Baca Juga: Safari Pangan Jujur di Malang
Perwakilan ICW, Egi Primayogha, menambahkan bahwa polemik langka dan mahalnya minyak goreng telah berlangsung berlarut-larut tanpa penanganan efektif dari pemerintah. Setelah gagal dengan berbagai kebijakan yang dikeluarkan Kementerian Perdagangan (Kemendag), Kejaksaan Agung (Kejagung) menetapkan pejabat Kementerian Perdagangan (Kemendag) bersama 3 pihak lain dari group perusahaan penikmat insentif sawit terbesar sebagai tersangka korupsi pemberian Persetujuan Ekspor.
Ia mengatakan dalam kasus penetapan 4 orang tersangka korupsi pemberian Persetujuan Ekspor, Kejagung juga perlu menelusuri dugaan keterlibatan korporasi dan aktor lain, khususnya pejabat di Kemendag.
“Penetapan tersangka ini seakan mengamini pernyataan Menteri Perdagangan, Muhammad Lutfi, yang pernah menyebut mafia sebagai dalang di balik masalah minyak goreng”, kata Egi.
Ferri Setya Budi, Staff Advokasi KRKP mengusulkan, jika mengacu pada undang-undang, sebenarnya bisa diadakan skenario pengaturan minyak goreng seperti yang dilakukan pada beras, di mana ada skenario cadangan yang bisa pemerintah atur, seperti Bulog yang mencadangkan beras.
“Karena kita menjadi eksportir terbesar, akan sangat lucu kalau kita tidak punya cadangan minyak goreng yang bisa diatur, sehingga bisa menjawab situasi seperti sekarang,” kata Ferri.
Baca Juga: Ramadhan, Kenaikan Harga Pangan, dan Kesejahteraan Petani
Koalisi masyarakat meyakini bahwa aktor utama penyebab kelangkaan dan kemahalan harga minyak goreng belum ditangkap.
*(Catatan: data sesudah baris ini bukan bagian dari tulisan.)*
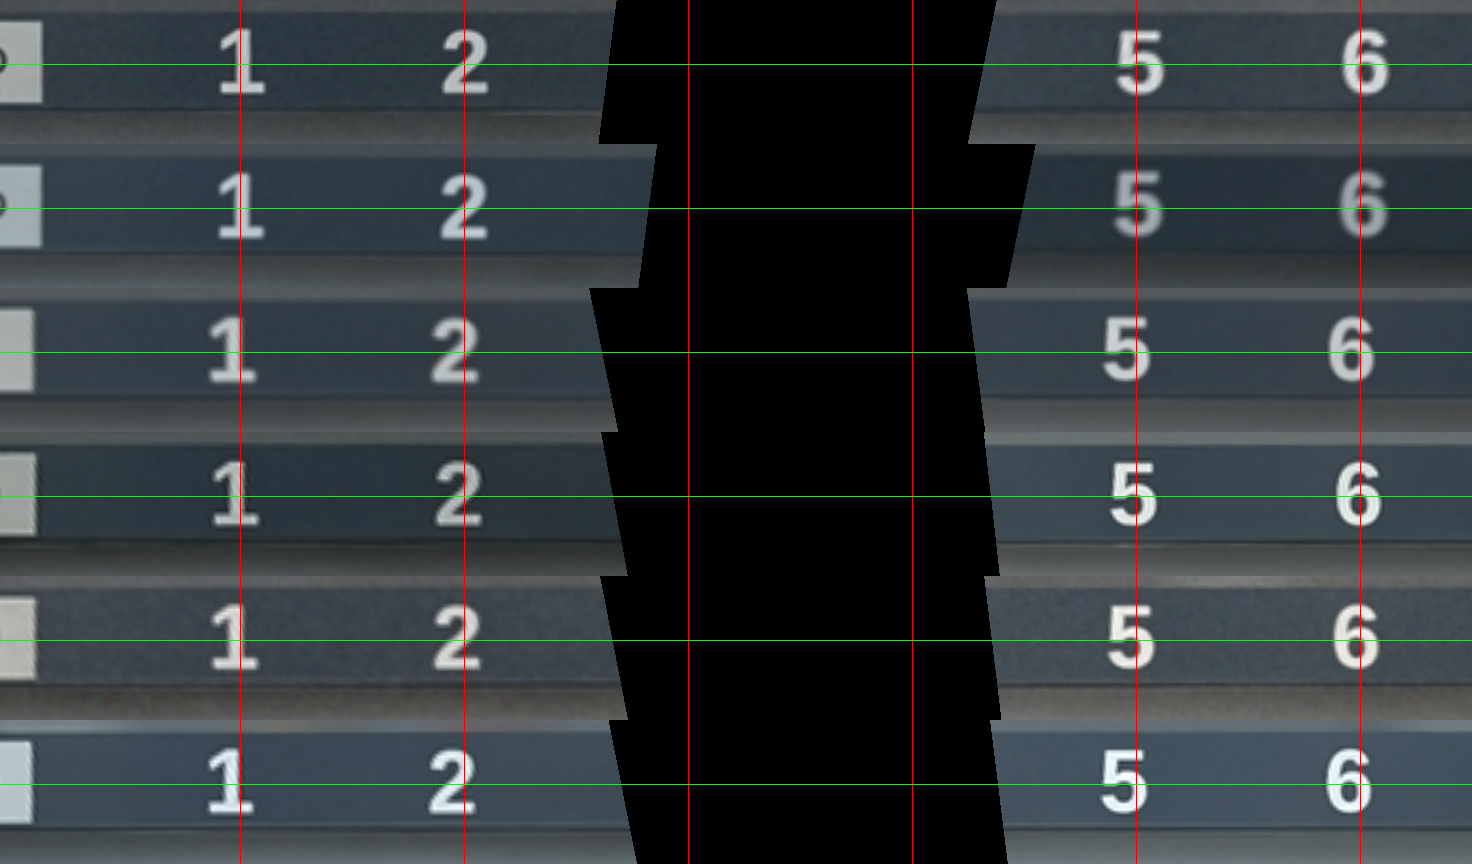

Oleh karena itu mereka mendorong pemerintah harus menuntaskan penyelidikan atas dugaan kartel dan mafia minyak goreng.
Menutup konferensi pers, Dr. Guntur mengapresiasi langkah koalisi masyarakat sipil yang mewakili suara masyarakat. Ia juga menghimbau kepada siapapun yang memiliki data atau bukti apapun boleh melaporkannya kepada KPPU, sehingga bisa berkontribusi menuntaskan polemik minyak goreng.